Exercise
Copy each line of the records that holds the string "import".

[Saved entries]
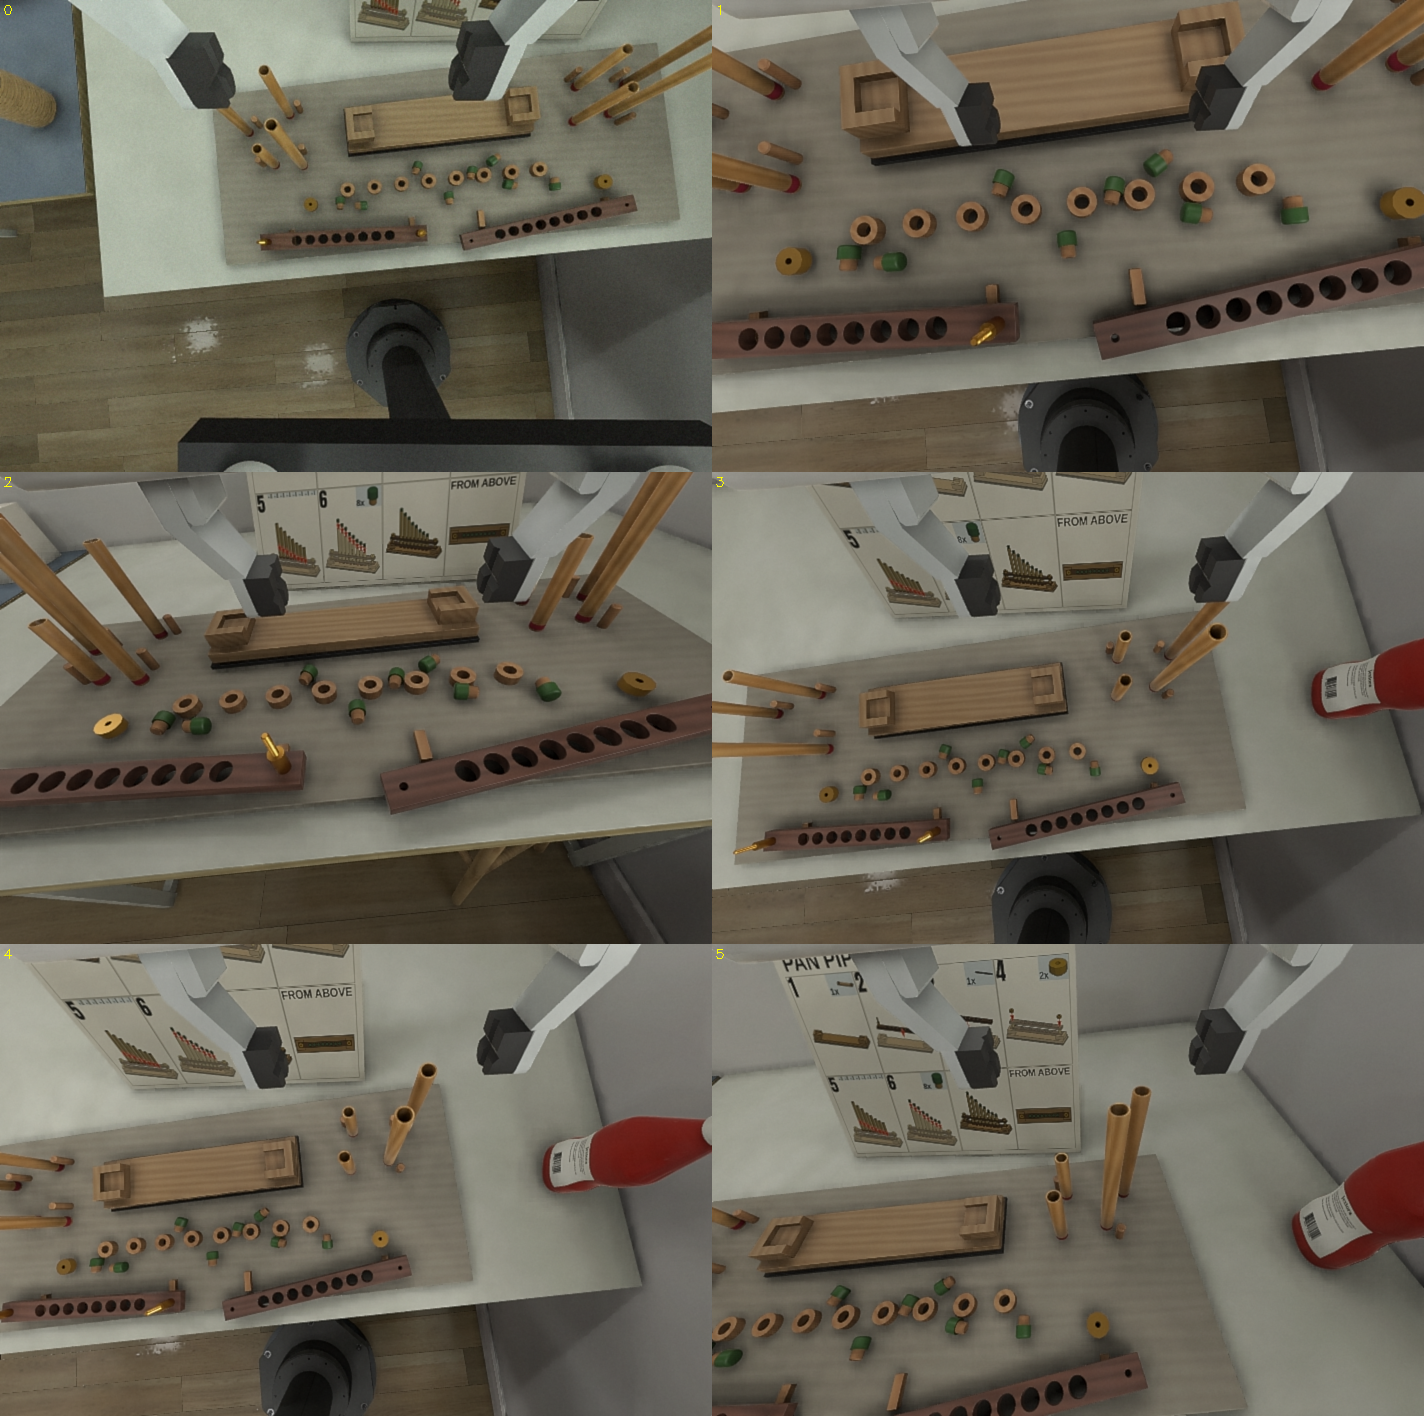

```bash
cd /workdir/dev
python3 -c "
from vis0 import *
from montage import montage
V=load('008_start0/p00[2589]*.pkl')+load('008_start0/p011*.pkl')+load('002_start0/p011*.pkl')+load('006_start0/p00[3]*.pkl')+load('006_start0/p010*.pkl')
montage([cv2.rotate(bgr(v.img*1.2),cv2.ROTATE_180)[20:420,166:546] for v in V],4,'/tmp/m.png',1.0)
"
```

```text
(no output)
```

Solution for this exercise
from vis0 import *
from montage import montage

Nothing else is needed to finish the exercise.